Large Kernel Separable Mixed ConvNet for Remote Sensing Scene Classification

Among tasks related to intelligent interpretation of remote sensing data, scene classification mainly focuses on the holistic information of the entire scene. Compared with pixel-level or object-based tasks, it involves a richer semantic context, making it more challenging. With the rapid advancement of deep learning, convolutional neural networks (CNNs) have found widespread applications across various domains, and some work has introduced them into scene classification tasks. However, traditional convolution operations involve sliding small convolutional kernels across an image, primarily focusing on local details within a small receptive field. To achieve better modeling of the entire image, the smaller receptive field limits the ability of convolution operation to capture features over a broader range. To this end, we introduce large kernel CNNs into the scene classification task to expand the receptive field of the mode, which allows us to capture comprehensive nonlocal information while still acquiring rich local details.
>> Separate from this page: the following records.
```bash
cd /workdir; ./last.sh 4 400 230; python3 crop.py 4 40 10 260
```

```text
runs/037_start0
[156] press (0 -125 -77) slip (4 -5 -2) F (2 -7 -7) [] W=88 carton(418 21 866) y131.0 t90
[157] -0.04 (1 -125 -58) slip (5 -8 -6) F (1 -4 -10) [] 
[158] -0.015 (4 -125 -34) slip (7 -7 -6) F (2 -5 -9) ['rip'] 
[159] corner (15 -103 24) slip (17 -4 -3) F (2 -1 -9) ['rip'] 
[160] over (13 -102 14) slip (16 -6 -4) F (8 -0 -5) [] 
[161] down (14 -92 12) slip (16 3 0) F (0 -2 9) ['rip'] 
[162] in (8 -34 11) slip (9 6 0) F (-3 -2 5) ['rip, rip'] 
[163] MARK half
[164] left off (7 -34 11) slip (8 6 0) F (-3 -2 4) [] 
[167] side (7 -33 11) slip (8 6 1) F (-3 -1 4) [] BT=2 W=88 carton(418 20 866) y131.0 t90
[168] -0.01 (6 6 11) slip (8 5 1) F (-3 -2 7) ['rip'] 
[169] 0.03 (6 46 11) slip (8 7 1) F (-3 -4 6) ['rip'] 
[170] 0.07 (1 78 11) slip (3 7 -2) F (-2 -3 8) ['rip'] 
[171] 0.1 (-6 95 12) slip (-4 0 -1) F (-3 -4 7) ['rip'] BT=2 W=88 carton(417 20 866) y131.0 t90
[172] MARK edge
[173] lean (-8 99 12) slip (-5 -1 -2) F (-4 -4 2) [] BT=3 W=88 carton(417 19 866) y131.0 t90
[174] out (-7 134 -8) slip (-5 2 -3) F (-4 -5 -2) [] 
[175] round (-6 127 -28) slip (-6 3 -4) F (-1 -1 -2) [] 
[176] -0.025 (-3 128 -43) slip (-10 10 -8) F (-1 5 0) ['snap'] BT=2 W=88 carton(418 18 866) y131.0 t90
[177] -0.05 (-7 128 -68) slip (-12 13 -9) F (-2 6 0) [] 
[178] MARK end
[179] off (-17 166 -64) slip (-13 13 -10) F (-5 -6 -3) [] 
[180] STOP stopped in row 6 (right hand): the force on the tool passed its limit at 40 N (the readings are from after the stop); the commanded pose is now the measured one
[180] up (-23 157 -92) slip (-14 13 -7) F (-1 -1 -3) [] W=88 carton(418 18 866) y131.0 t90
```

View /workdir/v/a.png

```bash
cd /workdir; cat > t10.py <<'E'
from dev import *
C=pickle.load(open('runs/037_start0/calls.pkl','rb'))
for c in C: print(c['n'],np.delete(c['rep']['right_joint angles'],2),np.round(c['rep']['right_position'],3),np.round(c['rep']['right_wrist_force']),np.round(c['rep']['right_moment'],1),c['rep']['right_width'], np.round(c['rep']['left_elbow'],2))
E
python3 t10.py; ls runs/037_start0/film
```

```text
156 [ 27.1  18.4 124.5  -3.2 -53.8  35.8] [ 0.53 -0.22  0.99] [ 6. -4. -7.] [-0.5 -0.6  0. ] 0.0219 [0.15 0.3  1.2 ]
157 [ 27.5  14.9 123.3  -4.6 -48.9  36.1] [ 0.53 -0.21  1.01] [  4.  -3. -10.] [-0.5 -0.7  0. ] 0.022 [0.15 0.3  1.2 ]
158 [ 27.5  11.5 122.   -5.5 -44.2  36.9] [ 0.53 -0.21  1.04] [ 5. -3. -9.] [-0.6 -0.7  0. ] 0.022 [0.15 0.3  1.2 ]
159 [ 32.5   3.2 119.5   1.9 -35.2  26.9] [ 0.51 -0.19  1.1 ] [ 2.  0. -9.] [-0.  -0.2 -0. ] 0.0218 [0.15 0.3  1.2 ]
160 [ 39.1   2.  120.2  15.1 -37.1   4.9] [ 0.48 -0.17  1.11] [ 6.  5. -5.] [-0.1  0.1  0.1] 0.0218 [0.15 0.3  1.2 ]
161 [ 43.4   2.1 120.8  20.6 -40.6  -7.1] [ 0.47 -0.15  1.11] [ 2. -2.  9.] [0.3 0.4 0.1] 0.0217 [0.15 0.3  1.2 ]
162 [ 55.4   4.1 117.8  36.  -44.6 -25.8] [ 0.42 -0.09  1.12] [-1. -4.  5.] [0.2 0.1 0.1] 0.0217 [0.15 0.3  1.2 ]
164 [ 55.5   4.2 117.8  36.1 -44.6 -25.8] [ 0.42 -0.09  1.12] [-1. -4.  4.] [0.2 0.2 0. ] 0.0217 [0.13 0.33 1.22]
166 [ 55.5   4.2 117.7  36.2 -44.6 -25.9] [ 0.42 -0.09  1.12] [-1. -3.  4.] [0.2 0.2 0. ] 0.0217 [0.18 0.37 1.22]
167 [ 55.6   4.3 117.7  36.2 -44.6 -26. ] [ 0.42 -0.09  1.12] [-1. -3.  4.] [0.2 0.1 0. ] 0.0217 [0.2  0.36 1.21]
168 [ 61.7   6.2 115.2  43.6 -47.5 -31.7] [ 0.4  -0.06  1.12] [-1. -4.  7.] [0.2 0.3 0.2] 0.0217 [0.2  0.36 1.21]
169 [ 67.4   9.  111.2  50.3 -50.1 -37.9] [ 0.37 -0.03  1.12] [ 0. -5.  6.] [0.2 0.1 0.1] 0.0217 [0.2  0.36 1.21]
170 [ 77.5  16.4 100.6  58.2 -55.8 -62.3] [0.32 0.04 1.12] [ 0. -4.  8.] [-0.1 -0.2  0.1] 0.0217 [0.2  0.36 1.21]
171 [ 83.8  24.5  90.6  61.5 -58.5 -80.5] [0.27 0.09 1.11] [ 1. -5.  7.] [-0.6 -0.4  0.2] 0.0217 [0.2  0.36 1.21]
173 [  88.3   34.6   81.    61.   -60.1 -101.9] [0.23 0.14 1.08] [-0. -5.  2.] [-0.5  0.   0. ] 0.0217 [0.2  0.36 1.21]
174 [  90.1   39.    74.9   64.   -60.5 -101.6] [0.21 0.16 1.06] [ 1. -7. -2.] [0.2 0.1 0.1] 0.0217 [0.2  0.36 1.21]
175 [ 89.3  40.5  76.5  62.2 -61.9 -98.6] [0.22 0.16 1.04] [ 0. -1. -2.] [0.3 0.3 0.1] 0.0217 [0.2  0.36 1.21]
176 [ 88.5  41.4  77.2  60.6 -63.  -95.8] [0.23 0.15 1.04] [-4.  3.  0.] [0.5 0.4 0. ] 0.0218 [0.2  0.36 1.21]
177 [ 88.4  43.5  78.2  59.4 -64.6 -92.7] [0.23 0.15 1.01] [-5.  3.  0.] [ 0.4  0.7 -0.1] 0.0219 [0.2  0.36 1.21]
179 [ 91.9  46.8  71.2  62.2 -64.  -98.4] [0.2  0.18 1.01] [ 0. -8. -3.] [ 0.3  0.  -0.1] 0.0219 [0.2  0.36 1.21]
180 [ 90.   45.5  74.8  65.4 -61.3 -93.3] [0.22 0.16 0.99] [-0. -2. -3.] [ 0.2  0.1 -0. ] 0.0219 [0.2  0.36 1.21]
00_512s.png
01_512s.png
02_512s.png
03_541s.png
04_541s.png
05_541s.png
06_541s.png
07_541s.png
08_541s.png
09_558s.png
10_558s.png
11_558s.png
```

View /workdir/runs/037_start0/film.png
However, in addition to encoding spatial association, the effective information within the feature maps is also strongly channel related. Therefore, to fully model this channel dependency, a novel channel separation and mixing module has been designed to realize feature correlation in the channel dimension. The combination of them forms a large kernel separable mixed ConvNet, enabling the model to capture effective dependencies of feature maps in both spatial and channel dimensions, thus achieving enhanced feature expression. Extensive experiments conducted on three datasets have also validated the effectiveness of the proposed method.